Scientific Reports (May 2025)
The causal effects of systemic antioxidant capacity on male infertility: A two-sample mendelian randomization analysis
Abstract
Abstract The present research aimed to assess the potential causal relationship between systemic antioxidant capacity and male infertility using a two-sample Mendelian randomization approach. The primary MR analysis utilized the inverse variance weighted (IVW)method, supplemented by complementary analyses including MR-Egger, weighted mode, simple mode, and weighted median methods.

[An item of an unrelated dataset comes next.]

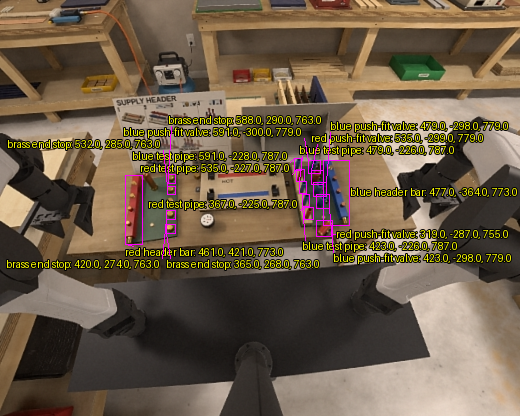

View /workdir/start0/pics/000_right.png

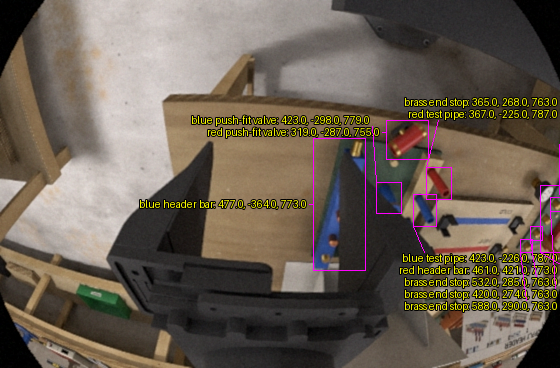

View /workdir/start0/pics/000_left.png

For male infertility, the available summarized data were gained from the open database (IEU OPEN GWAS PROJECT), which includes a total of 680 male patients with infertility and 72,799 controls of European population.10 biomarkers related to systemic antioxidant capacity were examined to investigate their potential association with male infertility, including glutathione S-transferase (GST), superoxide dismutase(SOD), glutathione peroxidase(GPX), catalase (CAT), total bilirubin, albumin, α-tocopherol, ascorbate, retinol, and uric acid. MR analyses using IVW mode revealed that genetically determined systemic antioxidant capacity biomarkers had no causal effects on male infertility risk, including GST(OR = 1.08, 95%CI: 0.91–1.29, P = 0.35), SOD(OR = 0.83, 95%CI: 0.66–1.04, P = 0.11), GPX(OR = 1.12, 95%CI: 0.92–1.36,P = 0.26), CAT(OR = 1.04, 95%CI: 0.83–1.29, P = 0.75), total bilirubin(OR = 0.98, 95%CI: 0.94–1.01, P = 0.18), albumin(OR = 1.14, 95%CI: 0.73–1.76, P = 0.57), α-tocopherol(OR = 0.56, 95%CI: 0.03–9.38, P = 0.69), ascorbate(OR = 1.06, 95%CI: 0.24–4.60, P = 0.94), retinol(OR = 1.29, 95%CI: 0.34–4.96, P = 0.71), and uric acid (OR = 0.88, 95% CI : 0.67–1.17, P = 0.39). The current study found no significantly causal link between systemic antioxidant capacity and male infertility. Further research with larger sample sizes and data from different ethnicities is needed.